Unsatisfied basic needs
We have finally reached the third reason that is commonplace. If a woman does all the household chores, works and doesn’t have time for herself, she may not meet her basic needs. She does not get enough sleep; she suffers from anxiety, fusses and rushes somewhere. Such a lifestyle and pressure don’t allow her to relax and enjoy sexual intercourse. Thus, it would be useful to slow down a bit, make a bubble bath, read an interesting book and turn off the restless mind.
Lack of trust
The next possible reason can be connected with the inability to build close and trusting relationships with a partner. To build a healthy and happy relationship, both partners should be able to talk about their erotic fantasies, discuss anxiety, feel closeness, trust, understanding and desire for deeper experiences with each other. If a woman cannot trust her partner for a reason, she should get the essence of this issue and cope with it. Otherwise, their sexual relations will hardly work out and bring satisfaction.
Fixation on adult films
The fifth reason is surely known to many, and it sounds like a desire to be like a porn actress. It would be easy to say that there is no need to repeat porn films, but let’s sort things out first. Yes, you can watch porn, listen to the response of your body and turn on your fantasy. There is nothing wrong about it, and such an experience can be even useful. However, you shouldn’t mindlessly repeat all the movements, actions and words of a porn actress. To experience arousal, a woman should know and feel what things excite her.
The connection between body and desire
It is worth remembering that a woman’s libido is connected with the quality of relations with herself, her partner, her role in society, a feeling of comfort, security, and satisfaction.
And it is also necessary to separate a woman’s emotional and physical satisfaction. In most cases, a woman perceives sex as emotional interaction. Thus, for example, if there is no foreplay or flirting, a woman may be bored. She may even feel an orgasm, but there are not enough emotions, so she still feels dissatisfaction. Foreplay is an integral part of sexual intercourse.
Psychological and physical issues
There are also psychological reasons for frigidity. For example, if a woman was raped or experienced psychological trauma, she may suffer from a fixation on the expectation of pain. The woman understands that the partner is beloved and never hurts her, but her brain continues to repeat the scenes of the past traumatic situation.

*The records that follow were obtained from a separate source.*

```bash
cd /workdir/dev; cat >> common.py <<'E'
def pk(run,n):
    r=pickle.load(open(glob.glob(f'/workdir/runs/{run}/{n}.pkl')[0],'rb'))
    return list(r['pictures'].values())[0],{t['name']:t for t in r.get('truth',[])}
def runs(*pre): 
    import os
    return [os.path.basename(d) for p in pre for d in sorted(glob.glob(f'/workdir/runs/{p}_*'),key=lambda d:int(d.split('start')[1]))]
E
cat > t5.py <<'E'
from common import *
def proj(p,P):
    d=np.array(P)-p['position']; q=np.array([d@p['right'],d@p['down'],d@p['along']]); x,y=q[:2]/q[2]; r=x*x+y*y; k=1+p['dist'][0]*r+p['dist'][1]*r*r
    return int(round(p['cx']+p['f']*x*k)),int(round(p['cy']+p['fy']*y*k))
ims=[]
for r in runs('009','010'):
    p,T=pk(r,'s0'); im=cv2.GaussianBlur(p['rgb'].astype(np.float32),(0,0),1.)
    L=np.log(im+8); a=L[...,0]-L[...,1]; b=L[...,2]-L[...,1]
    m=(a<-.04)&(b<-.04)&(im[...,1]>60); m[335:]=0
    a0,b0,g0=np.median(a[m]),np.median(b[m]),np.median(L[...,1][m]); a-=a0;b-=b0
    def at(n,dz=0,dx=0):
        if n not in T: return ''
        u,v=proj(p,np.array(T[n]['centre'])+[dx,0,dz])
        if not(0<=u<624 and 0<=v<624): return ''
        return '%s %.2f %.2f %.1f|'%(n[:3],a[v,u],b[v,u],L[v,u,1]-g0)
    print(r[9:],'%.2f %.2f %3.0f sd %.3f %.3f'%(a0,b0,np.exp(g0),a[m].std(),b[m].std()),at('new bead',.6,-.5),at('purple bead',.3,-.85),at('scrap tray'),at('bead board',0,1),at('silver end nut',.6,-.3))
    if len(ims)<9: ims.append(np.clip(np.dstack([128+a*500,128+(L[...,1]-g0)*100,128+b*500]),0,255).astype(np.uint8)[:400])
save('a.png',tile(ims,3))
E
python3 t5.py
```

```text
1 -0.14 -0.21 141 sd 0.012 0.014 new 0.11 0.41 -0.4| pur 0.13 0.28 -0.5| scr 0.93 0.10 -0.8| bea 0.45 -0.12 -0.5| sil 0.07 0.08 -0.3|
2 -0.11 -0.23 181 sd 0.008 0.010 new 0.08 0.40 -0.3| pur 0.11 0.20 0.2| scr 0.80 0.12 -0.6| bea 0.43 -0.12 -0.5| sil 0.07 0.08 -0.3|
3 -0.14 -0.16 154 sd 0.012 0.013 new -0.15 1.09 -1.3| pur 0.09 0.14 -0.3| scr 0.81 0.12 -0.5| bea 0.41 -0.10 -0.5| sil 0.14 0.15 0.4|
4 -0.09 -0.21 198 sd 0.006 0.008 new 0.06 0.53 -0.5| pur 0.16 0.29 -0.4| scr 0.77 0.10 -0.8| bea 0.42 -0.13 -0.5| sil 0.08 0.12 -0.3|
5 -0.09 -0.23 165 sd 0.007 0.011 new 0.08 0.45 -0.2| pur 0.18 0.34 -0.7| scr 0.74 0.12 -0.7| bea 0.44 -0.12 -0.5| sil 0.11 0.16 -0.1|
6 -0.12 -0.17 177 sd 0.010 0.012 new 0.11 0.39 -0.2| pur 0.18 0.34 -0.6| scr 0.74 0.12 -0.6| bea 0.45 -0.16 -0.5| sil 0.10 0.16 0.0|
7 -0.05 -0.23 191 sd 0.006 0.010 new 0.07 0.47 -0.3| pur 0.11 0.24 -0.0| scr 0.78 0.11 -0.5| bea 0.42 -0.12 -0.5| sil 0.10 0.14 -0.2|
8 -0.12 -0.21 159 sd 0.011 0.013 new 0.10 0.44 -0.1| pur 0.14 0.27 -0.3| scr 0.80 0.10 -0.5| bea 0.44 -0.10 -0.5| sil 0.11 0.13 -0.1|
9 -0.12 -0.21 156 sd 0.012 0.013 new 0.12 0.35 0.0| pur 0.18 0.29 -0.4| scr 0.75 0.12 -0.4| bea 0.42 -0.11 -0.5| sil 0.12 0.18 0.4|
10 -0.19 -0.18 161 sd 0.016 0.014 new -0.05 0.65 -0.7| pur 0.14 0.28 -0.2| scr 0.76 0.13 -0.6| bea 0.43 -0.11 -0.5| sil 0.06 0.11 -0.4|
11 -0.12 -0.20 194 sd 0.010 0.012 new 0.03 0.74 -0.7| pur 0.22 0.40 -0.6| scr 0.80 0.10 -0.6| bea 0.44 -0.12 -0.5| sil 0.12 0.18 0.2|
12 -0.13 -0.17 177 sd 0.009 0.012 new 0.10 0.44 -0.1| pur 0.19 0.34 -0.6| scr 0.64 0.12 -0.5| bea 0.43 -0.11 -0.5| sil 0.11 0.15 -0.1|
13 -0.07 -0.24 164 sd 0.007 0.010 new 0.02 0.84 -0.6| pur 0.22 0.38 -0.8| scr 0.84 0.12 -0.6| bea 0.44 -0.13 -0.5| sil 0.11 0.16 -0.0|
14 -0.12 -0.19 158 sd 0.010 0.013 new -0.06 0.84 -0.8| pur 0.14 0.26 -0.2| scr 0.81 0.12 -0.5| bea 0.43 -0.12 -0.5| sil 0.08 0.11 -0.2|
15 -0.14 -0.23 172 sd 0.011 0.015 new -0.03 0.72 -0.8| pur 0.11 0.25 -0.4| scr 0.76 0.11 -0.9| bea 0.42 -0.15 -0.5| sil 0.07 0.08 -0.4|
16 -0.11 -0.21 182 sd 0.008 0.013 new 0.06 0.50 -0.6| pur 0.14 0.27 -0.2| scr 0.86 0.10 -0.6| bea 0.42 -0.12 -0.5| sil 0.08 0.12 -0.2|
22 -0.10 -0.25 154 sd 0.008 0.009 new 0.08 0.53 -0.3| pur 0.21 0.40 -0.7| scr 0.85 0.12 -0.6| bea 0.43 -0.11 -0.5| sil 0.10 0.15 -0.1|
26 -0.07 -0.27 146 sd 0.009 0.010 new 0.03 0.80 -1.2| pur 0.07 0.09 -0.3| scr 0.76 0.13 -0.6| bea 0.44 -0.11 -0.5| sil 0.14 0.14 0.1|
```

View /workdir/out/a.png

In such a case, it is worth turning to a qualified psychologist to deal with the issue.
Also, frigidity can appear due to various disorders of the endocrine system, drug addiction, gynecological diseases, dysfunction of the genital organs, and others. In this case, it is also worth contacting a specialist. However, there is a small percentage of such cases. Usually, all women who do not experience orgasm are called frigid. Nonetheless, every woman can get satisfaction from her sexual life if she learns what things can bring her pleasure.